In fact, Kim's claim of double ownership is doubly wrong: neither noteholders nor depositors of loose coin owned — that is, possessed a good title to — the cash to which their claims entitled them. Instead, as both the common-law bagging rule and its Continental counterpart, the concept of a depositum irregulare, made perfectly clear, whatever actual cash the banker retained that had originally come to him in the form of loose coin belonged to the banker alone.

Although Kim devotes many pages, in several different (if similar) articles, to embellishing and repeating his "trust scheme" argument, by doing so he merely succeeds in making it all the more evident that he has completely misunderstood the English common law of property in money. Moreover he has managed to do so despite drawing on the works of scholars like James Rogers Stevens and Benjamin Geva (though not David Fox), the plain language of which cannot possibly have misled him.

So, what happened? The answer is that, when it comes to the specific question of the ownership of coins handed over to a banker, Kim leans, not on such highly reputable legal historians, but on — hold on to your hat! — Murray Rothbard & Company, whose distortions he appears to have swallowed hook, line, and sinker!

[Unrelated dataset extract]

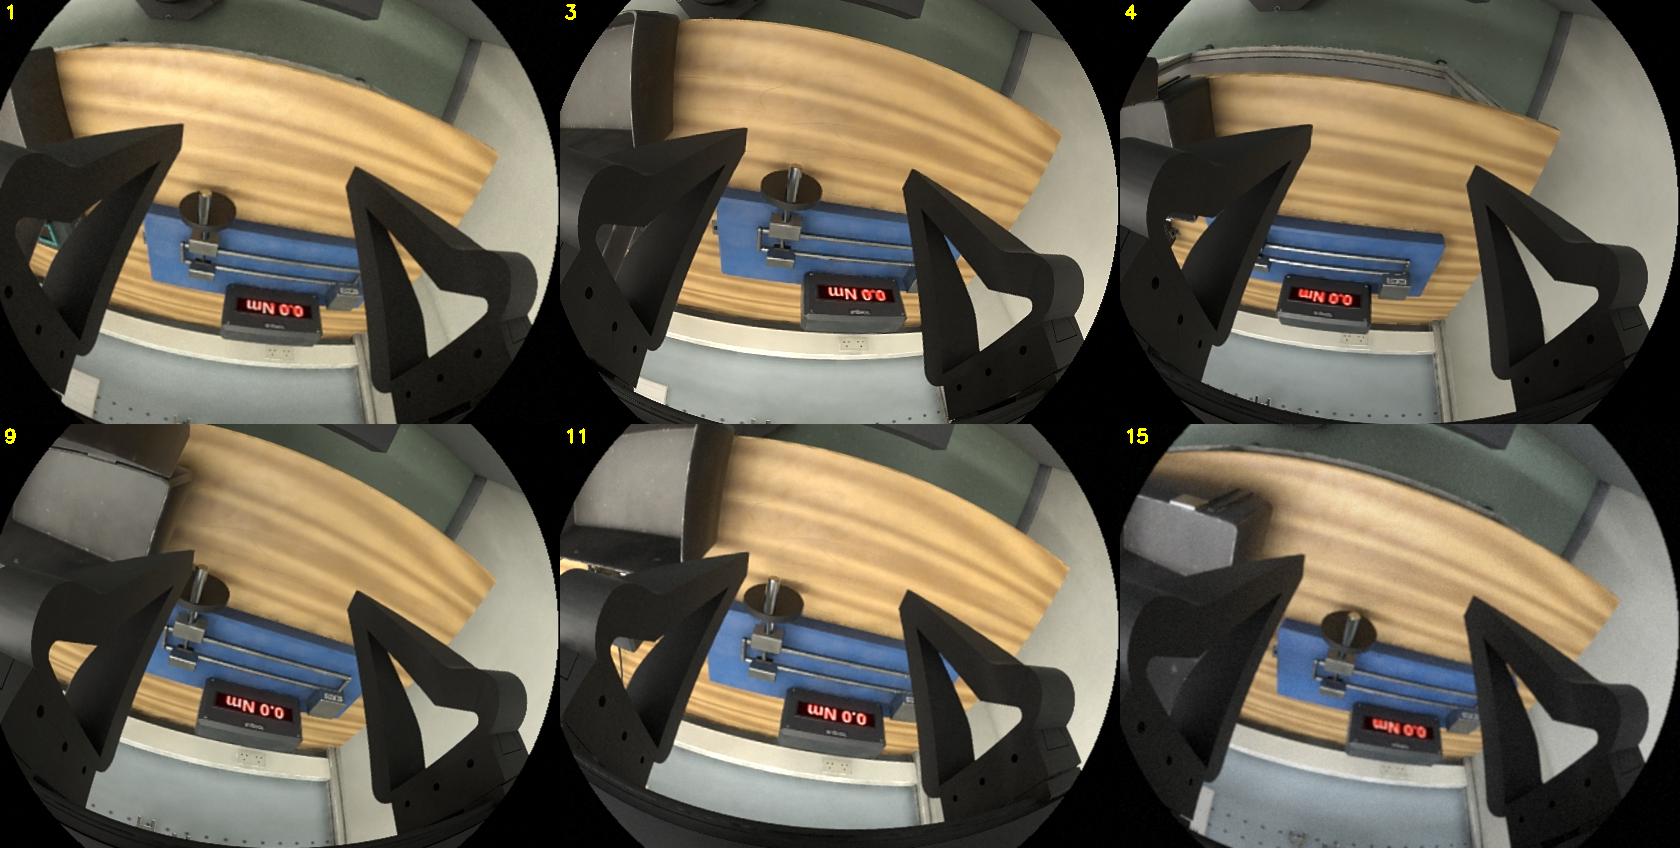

Kim's debt to the Rothbardians is particularly clear in his assertions to the effect that goldsmith banking was "self-contradictory":

Goldsmith-bankers' deposit-taking was self-contradictory because it was simultaneously a loan contract and not a loan contract. Because deposits were repaid on demand, the ownership of deposits practically remained in the hands of depositors. But bankers lent deposits at their own discretion and in their own names, and they attained and retained the ownership of the loans.

But there's no contradiction. Notwithstanding what Rothbard and some of his devotees have written, as soon as depositors handed their loose coins over to a banker, that banker became the owner of the coins, while the depositors ceased to own them, either legally or "practically." What the depositors now "owned" was, no longer a certain set of coins, but a contractual right to demand an equivalent sum, whether after a particular term or on demand. Likewise the banker, upon lending coins received on deposit, though he certainly owns the loan itself — meaning the right to a future payment of principal and interest — ceases to own the lent coins. In short, the coins themselves never have but a single "exclusive" owner.

When Kim appears to muster more qualified authorities in support of his "double ownership" thesis, he does so by quoting from them selectively and misleadingly.  Consider the following passage:

As legal theorist Benjamin Geva rightly argues, "Fungibility of money…explains the depository's right to mix the deposited money instead of keeping it separate.  It does not necessarily explain the depository's right to use the money." A depository is still required to keep an equivalent amount of money deposited.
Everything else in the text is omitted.